Tomates fraîches : le Maroc 2ᵉ fournisseur de l’UE et 3ᵉ exportateur mondial

Le Maroc est le troisième exportateur mondial de tomates fraîches, avec 11% de part de marché et un taux de croissance annuel moyen de 11%, supérieur à la moyenne mondiale (3%). Il figure derrière le Mexique et les Pays-Bas. L’Union européenne (les 27 pays + Royaume-Uni) reste le premier marché importateur mondial, représentant 42% des volumes et 54% de la valeur.

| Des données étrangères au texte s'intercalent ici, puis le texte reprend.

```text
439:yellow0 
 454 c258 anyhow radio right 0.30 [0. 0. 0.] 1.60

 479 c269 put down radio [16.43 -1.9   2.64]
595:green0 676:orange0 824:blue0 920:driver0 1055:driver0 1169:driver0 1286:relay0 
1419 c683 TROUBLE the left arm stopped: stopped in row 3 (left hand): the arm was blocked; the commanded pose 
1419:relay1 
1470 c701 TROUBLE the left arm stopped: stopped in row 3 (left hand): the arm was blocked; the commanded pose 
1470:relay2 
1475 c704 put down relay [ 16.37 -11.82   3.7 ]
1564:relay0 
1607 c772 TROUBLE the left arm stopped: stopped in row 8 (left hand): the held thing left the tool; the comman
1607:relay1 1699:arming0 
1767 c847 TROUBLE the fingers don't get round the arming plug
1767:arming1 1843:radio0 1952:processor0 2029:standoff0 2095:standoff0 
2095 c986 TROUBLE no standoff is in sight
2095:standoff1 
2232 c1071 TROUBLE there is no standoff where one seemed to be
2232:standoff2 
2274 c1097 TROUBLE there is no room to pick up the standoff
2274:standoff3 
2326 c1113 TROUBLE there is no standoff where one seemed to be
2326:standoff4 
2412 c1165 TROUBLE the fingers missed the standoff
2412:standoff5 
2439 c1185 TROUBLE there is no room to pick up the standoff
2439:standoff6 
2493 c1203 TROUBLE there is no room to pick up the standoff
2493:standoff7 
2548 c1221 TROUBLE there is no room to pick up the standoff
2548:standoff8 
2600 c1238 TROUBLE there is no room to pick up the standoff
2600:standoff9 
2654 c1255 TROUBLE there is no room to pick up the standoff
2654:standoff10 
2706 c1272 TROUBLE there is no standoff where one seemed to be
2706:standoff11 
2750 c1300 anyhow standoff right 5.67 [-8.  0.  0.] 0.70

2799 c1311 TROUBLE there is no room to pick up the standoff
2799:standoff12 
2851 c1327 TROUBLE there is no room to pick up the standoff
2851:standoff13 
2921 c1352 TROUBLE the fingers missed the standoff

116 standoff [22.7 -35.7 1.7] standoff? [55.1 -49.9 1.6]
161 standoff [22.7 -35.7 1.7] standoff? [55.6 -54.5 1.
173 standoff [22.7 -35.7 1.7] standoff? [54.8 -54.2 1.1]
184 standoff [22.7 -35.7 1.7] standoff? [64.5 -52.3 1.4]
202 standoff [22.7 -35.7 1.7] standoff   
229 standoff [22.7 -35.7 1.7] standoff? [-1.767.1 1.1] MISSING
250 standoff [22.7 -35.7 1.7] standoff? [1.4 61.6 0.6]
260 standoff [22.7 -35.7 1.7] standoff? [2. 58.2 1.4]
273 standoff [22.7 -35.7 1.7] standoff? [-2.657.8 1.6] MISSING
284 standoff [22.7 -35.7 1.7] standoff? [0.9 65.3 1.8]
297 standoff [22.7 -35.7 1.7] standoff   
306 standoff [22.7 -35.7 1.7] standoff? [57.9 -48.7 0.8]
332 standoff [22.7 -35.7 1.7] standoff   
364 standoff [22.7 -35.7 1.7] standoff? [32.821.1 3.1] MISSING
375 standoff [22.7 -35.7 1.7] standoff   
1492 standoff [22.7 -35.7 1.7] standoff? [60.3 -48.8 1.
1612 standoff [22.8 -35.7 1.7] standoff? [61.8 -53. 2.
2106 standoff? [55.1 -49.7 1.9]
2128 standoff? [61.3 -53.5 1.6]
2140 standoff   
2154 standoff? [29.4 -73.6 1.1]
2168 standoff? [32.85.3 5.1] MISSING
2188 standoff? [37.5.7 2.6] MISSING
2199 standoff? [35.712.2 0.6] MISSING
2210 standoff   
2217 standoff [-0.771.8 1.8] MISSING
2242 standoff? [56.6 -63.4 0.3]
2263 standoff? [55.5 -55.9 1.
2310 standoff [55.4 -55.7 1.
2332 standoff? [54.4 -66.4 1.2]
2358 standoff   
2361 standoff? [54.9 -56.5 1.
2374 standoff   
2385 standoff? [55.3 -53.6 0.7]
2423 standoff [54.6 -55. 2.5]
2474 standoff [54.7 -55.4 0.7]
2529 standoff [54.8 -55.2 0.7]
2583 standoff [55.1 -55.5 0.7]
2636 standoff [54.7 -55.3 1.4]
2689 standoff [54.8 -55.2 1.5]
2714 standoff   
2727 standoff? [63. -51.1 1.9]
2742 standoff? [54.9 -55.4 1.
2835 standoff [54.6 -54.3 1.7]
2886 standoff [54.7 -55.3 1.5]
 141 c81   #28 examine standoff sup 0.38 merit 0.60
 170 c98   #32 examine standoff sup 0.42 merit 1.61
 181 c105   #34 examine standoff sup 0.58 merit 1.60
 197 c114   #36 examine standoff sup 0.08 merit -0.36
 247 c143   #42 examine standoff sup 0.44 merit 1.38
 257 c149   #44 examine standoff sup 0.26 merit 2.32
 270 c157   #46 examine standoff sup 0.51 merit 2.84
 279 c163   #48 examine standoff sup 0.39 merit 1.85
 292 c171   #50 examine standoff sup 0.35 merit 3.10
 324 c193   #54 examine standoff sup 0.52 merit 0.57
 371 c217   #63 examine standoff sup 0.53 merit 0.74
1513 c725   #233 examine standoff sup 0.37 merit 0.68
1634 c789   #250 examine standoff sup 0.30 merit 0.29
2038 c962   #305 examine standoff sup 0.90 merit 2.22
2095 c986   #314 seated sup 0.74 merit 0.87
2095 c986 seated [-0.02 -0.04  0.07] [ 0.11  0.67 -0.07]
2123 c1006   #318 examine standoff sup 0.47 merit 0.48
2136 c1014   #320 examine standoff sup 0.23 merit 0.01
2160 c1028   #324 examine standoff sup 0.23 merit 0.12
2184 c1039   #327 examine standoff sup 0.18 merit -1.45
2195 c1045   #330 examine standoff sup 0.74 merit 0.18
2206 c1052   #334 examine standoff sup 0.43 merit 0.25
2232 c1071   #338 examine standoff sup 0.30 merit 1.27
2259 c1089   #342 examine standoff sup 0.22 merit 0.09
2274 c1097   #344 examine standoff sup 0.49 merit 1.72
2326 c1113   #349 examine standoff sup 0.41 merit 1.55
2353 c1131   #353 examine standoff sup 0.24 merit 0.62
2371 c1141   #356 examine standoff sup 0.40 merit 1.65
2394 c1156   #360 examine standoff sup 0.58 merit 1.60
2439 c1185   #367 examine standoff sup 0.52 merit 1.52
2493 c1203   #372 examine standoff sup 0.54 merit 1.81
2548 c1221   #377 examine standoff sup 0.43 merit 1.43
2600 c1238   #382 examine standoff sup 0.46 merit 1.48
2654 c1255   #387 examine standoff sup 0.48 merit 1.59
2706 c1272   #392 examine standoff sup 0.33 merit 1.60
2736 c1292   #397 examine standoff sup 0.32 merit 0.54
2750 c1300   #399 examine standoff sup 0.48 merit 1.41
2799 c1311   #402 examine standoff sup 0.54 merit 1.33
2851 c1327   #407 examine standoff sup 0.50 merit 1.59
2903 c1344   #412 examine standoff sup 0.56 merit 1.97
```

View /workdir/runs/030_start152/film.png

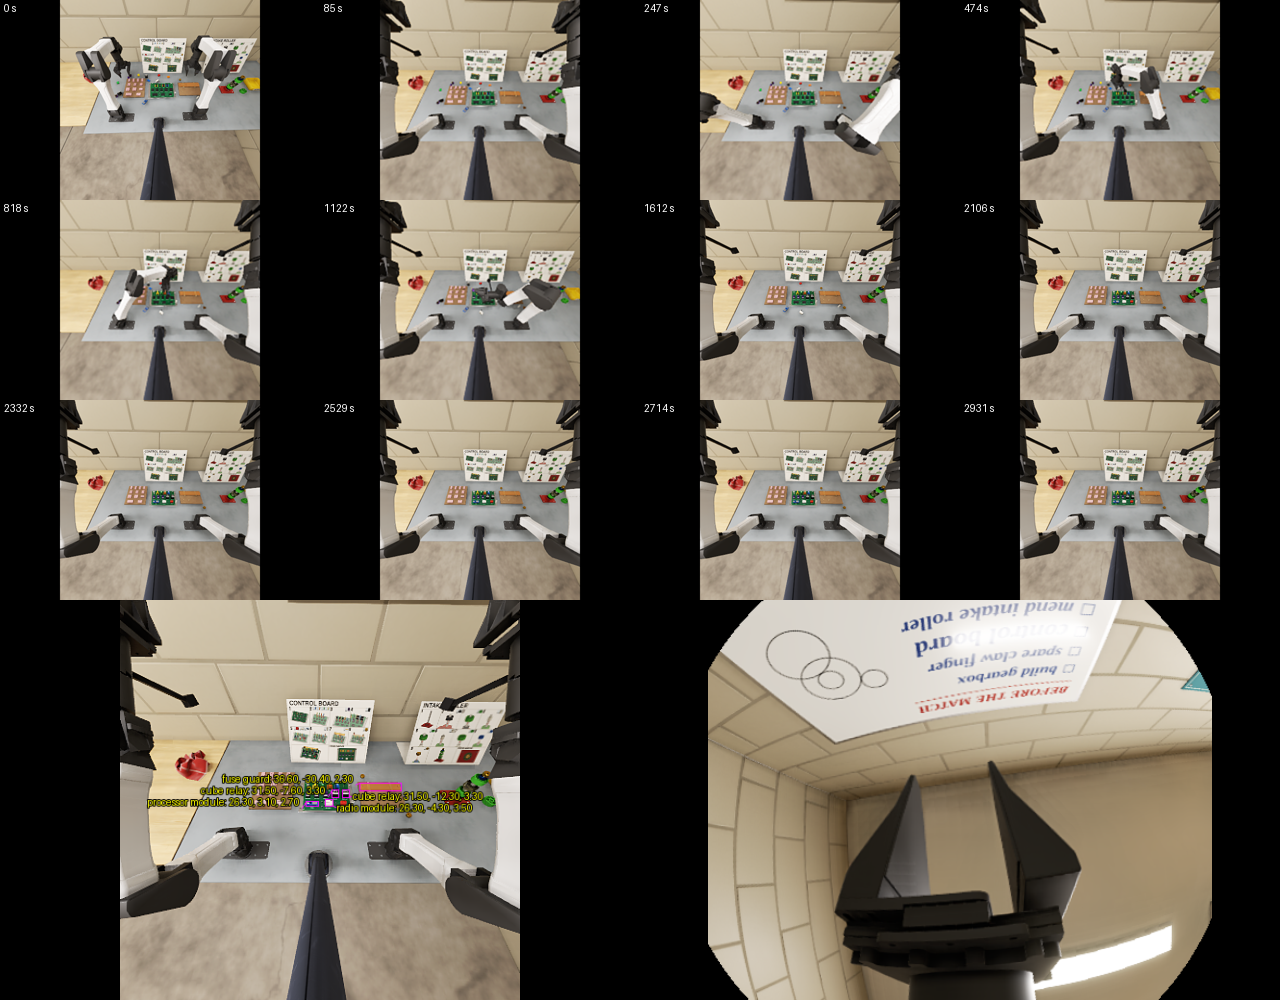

Ces chiffres, annoncés par l’Établissement autonome de contrôle et de coordination des exportations (Morocco Foodex) à l’occasion de la Morocco Tomato Conference, qui s’est tenue le mercredi 21 mai à Agadir, classent le Maroc comme deuxième fournisseur de l’UE avec 24% de part de marché, derrière les Pays-Bas.

Il est également le deuxième fournisseur du Royaume-Uni, qui a importé 396.000 tonnes en 2024, dont 27,1% en provenance du Maroc.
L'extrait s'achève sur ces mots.